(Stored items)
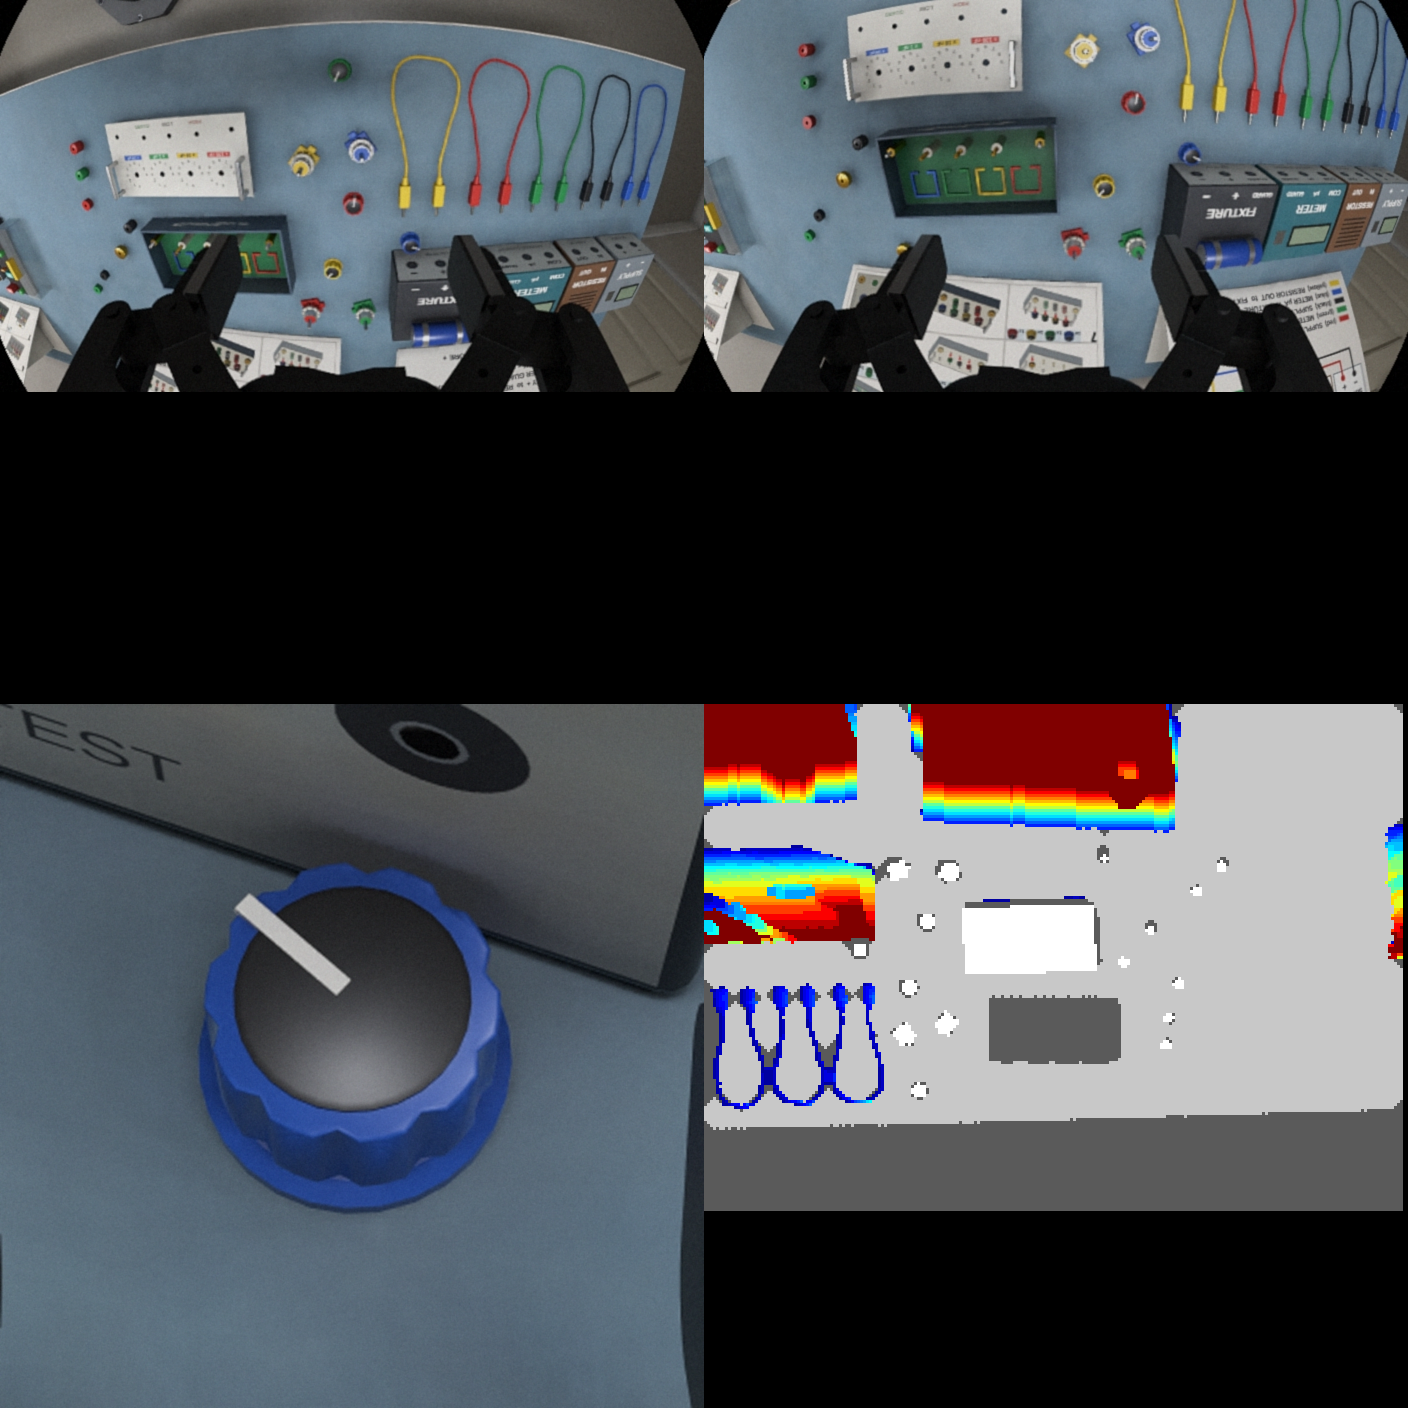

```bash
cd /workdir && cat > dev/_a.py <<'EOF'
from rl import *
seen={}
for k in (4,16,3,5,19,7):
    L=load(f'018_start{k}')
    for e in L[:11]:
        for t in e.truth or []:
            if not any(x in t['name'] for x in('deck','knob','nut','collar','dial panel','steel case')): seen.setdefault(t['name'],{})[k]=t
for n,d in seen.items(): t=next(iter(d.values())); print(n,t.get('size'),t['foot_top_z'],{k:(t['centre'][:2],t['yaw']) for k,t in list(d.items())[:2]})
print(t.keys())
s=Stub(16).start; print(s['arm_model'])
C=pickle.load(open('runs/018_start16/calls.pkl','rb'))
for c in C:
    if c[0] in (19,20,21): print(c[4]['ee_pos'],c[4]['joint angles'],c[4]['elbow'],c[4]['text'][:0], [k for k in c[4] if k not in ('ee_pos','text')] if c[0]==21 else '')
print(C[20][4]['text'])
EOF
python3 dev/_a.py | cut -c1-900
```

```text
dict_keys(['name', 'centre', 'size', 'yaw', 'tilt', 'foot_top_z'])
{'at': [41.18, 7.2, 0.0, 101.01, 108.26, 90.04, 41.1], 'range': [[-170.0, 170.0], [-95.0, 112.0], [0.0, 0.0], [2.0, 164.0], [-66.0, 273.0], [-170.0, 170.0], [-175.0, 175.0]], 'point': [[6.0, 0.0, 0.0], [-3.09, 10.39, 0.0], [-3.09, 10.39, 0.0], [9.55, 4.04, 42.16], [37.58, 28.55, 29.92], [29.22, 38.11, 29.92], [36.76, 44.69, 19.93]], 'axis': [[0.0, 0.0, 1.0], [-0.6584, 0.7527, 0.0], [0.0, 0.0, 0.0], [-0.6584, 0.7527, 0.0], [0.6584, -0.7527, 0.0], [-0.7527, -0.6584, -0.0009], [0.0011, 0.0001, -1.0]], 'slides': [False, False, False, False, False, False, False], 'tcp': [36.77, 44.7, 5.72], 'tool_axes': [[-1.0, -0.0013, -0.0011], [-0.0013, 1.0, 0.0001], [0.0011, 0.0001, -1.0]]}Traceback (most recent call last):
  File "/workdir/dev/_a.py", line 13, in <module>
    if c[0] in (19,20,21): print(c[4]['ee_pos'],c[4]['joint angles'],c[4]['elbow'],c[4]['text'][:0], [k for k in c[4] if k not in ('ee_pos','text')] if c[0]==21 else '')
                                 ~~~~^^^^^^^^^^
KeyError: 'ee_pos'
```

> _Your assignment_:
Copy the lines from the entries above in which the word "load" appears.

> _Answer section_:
    L=load(f'018_start{k}')
C=pickle.load(open('runs/018_start16/calls.pkl','rb'))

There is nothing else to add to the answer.